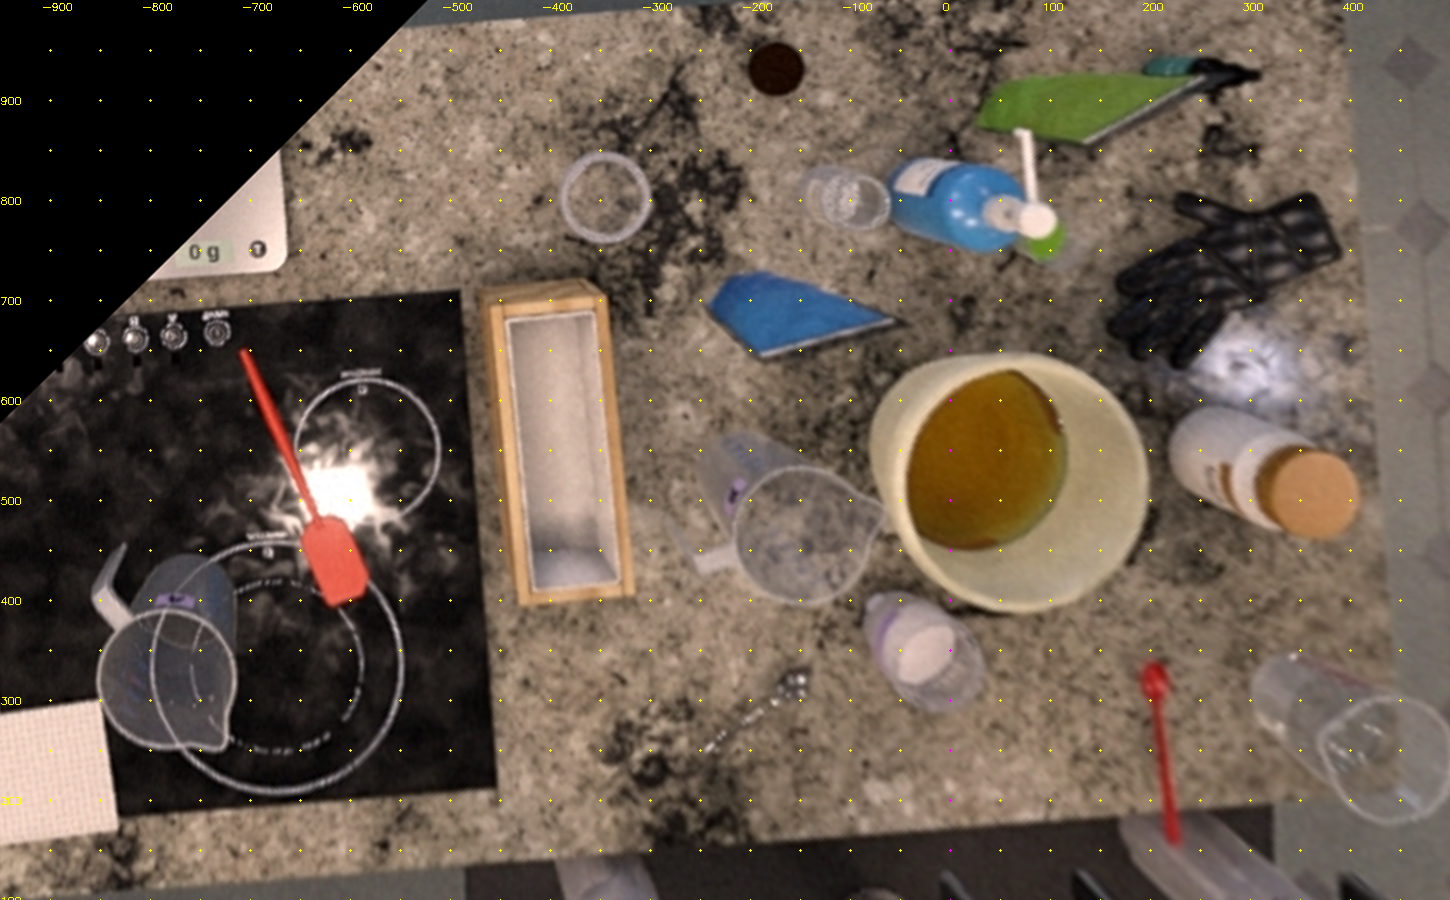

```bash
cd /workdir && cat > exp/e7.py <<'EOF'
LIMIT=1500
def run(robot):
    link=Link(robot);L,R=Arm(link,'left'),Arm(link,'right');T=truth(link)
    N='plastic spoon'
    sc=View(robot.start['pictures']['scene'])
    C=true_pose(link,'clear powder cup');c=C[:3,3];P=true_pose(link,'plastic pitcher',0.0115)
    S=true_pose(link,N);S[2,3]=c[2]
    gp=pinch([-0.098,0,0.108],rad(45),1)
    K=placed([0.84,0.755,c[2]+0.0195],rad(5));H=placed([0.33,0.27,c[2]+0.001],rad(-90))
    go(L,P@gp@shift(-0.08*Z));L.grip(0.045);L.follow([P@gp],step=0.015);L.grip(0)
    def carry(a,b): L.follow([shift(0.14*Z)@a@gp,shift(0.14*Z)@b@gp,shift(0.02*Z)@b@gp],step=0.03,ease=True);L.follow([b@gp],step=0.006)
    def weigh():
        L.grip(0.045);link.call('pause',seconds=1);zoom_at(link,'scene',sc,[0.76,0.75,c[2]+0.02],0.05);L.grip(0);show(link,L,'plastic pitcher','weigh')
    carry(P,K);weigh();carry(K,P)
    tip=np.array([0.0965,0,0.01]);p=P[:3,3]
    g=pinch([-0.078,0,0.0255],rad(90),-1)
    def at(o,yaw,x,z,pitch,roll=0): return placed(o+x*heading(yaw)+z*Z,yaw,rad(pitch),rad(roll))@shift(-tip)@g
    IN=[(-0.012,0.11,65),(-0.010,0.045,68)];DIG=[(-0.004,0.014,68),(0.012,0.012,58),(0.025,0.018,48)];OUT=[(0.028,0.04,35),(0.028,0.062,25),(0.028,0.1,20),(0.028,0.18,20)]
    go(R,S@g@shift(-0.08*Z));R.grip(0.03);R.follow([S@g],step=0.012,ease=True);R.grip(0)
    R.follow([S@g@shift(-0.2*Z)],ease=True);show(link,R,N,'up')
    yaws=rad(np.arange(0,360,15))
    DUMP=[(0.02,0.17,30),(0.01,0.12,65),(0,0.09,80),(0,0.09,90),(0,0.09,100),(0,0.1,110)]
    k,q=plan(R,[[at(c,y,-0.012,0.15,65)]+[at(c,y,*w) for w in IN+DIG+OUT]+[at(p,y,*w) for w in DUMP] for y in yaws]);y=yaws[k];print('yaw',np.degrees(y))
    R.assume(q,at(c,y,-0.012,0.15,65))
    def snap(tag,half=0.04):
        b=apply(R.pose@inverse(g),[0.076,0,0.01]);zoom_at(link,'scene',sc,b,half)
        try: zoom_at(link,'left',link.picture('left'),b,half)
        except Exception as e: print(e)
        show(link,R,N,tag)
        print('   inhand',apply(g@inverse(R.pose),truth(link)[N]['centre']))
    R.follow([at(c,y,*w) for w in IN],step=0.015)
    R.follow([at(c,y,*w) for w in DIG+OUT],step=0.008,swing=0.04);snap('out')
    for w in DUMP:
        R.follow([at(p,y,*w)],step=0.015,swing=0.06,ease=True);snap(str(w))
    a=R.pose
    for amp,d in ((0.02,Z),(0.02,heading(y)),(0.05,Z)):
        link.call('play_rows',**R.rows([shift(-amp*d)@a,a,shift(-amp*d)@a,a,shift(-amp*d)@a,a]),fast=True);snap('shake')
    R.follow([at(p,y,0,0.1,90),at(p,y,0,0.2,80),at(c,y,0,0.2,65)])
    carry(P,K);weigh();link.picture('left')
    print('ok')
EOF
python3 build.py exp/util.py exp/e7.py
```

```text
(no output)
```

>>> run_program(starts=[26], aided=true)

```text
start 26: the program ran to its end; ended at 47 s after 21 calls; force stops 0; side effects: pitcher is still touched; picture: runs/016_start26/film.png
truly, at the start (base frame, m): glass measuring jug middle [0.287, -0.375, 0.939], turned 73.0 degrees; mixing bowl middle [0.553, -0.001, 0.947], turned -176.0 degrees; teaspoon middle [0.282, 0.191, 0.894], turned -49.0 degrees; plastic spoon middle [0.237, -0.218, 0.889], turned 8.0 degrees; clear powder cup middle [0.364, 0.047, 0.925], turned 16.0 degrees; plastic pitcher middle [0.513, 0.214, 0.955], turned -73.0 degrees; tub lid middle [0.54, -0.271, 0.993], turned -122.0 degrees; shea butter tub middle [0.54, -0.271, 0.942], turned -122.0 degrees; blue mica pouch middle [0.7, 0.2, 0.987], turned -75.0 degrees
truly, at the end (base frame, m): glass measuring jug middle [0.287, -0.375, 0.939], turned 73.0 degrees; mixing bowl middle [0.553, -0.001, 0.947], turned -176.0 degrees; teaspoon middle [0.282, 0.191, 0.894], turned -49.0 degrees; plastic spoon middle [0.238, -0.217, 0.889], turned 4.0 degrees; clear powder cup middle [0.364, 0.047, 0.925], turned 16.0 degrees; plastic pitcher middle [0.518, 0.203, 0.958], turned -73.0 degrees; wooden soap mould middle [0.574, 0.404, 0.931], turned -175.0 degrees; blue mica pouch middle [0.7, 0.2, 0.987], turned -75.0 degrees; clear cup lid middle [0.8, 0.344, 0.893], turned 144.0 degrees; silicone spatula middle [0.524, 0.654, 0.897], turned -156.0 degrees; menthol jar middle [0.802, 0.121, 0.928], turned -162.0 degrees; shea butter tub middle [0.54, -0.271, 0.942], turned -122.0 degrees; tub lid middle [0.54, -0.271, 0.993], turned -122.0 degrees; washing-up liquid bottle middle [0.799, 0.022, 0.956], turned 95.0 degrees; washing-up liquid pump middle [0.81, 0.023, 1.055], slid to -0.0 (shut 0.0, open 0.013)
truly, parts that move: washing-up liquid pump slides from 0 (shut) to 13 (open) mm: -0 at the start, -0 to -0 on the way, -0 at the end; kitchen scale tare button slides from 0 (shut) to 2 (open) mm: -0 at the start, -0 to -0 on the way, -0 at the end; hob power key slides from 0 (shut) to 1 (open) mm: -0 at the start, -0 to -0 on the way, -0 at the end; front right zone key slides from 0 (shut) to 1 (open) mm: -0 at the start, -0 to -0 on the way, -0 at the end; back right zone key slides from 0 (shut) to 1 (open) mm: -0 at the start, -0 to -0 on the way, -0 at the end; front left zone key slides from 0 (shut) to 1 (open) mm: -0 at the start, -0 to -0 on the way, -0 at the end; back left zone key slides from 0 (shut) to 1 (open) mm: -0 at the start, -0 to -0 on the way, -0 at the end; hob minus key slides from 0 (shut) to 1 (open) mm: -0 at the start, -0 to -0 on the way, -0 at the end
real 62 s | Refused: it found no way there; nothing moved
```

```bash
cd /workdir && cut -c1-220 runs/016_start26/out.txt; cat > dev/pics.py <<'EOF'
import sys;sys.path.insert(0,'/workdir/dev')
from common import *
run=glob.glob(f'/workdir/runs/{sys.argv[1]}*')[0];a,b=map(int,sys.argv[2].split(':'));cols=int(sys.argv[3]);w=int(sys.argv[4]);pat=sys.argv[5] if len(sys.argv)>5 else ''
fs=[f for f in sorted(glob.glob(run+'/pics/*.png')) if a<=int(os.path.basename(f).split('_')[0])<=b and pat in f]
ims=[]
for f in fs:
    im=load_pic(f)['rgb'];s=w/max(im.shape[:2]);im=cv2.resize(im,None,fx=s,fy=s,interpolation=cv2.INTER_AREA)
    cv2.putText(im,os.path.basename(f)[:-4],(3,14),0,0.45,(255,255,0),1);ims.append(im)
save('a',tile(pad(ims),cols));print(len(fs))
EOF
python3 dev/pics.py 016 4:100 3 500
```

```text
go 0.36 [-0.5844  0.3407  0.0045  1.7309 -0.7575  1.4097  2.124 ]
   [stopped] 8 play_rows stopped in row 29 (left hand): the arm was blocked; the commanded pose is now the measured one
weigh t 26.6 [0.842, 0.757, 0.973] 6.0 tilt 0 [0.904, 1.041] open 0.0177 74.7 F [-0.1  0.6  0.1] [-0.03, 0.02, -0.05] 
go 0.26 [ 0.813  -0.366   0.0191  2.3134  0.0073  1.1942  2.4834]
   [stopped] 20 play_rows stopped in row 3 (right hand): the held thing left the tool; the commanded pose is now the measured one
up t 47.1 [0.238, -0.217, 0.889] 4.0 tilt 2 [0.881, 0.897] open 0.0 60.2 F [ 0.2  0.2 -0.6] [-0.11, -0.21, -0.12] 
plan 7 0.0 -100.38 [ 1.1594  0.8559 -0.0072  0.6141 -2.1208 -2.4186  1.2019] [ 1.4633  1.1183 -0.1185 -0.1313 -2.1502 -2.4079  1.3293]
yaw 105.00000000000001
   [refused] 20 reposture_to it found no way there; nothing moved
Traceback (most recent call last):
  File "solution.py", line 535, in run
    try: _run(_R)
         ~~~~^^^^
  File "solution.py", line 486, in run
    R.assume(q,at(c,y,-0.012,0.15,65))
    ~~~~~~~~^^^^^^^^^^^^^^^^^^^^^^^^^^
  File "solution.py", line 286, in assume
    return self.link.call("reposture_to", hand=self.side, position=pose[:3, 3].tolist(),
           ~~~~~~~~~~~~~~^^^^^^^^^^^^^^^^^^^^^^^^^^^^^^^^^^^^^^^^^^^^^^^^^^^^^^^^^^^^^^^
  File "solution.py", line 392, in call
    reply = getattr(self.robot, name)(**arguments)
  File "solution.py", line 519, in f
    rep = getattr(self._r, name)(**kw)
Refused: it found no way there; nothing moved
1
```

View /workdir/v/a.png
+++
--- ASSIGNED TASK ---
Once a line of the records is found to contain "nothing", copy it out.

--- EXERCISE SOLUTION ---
real 62 s | Refused: it found no way there; nothing moved
   [refused] 20 reposture_to it found no way there; nothing moved
Refused: it found no way there; nothing moved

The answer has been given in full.